Отношения с великим светом подвергли его убыткам, но Эдвард придерживался системы того юноши, что постился ради белых перчаток, предпочитал нормально не поесть, а выступить, где было нужно. Мог иногда не иметь чистой рубашки, но всегда имел свежий воротничок, могло ему не хватать целых чулков, но, упаси Боже, лакированных ботинок. Мне кажется, что мы достаточно охарактеризовали одного из актёров романа; узнать его немного ближе нам даст дальнейший его ход.
* * *Дивные есть иногда и судьбы у зданий, которые, как люди, проходят через разные колеи; так тот скромный старый отель Герлаха, из которого спекуляция сделала гигантский Европейский отель, был сперва пристанищем шляхты, приезжающей из деревни, потом огромным вроде бы Европейским караван-сараем, потом кладбищем, в котором сложили тела жертв 27 февраля, наконец, сегодня – московская кордегардия. Перед февралём он вмещал в себя самые разнообразные общества, как все отели, похожие на берега, на которые волна и водоросли, и красивые скорлупки, и неприглядные камешки выбрасывает.

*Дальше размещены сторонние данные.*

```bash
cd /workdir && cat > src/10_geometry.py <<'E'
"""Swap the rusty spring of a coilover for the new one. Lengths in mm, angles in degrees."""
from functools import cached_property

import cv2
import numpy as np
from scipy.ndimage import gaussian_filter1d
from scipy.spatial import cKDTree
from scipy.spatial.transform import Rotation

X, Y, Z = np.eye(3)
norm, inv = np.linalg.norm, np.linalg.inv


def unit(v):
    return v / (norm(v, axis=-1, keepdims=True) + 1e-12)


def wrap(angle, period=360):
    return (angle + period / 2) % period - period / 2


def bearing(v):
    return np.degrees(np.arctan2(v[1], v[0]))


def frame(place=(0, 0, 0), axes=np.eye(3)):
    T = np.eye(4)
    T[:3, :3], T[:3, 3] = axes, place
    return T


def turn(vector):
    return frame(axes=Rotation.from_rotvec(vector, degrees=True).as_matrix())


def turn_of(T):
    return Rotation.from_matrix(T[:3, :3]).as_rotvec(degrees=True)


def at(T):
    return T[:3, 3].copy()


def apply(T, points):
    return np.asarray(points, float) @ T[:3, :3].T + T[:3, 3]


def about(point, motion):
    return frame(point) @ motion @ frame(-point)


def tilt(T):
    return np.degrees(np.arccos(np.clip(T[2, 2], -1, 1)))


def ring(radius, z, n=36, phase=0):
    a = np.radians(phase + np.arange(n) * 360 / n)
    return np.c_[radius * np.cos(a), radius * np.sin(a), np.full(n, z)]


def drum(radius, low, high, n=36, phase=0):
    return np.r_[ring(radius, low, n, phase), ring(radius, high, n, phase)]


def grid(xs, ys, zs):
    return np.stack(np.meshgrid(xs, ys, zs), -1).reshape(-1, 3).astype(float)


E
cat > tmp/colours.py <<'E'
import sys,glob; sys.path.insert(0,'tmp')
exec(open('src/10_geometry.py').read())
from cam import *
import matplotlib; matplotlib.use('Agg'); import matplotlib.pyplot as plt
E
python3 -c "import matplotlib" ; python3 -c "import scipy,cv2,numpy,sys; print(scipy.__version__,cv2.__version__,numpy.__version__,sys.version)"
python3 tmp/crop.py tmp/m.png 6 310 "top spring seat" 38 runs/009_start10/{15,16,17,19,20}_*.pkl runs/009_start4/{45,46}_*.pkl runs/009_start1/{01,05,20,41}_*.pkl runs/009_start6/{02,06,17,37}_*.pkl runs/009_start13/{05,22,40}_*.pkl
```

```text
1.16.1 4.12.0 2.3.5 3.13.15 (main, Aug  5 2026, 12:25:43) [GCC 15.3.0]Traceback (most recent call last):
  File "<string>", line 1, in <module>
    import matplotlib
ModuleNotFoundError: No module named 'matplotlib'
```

В одном из покоев внизу, в скромной комнатке размещались литераторы и художники, вечерние заседания которых продолжались недолго и так как-то несчастливо клеились; на верхних этажах жило много панычей, сверху поглядывающих и на эти литературные вечера, и на то, что делалось на улице. В самом начале, когда патриотические чувства начали показываться явственней, в Европейском отеле собиралась уже горстка оппозиции, тихо ропща против выходок на улицах, позже, при правительстве Маркграфа[4], за вкусными ужинами, создался клуб великопольчиков. Счастьем, был он такой немногочисленный и так позорил сам себя, что ни для кого не мог быть опасным. Но в пору, о которой речь, Маркграф ещё не повлиял на эти колебания, а те, что его радостно должны были принять, ждали только ожидаемого Мессию.
Кто не мог иметь, как пан Эдвард, изящного и обширного холостяцкого жилища, очень охотно размещался в Европейском отеле. Было это как-то в хорошем тоне, стульчики, обитые бархатом, множество занавесок на окнах, очень приличный вид. Поэтому Эдвард не преминул сразу там поселиться. Движимости он имел немного, а дело было в том, чтобы в случае, если бы ему какая достойная фигура хотела бросить визитку или почтить посещениями, иметь, где всё-таки её принять. Он мог гораздо скромней и удобней разместиться в частном доме, но на третьем этаже, или, может быть, с тыльной стороны и интерьер бы так пышно не выглядел. Остановился, поэтому, в отеле, постоянно, как на ночлег, но имел ловкость наделать там много знакомств со знаменитостями, которые прибыли в родину из-за границы.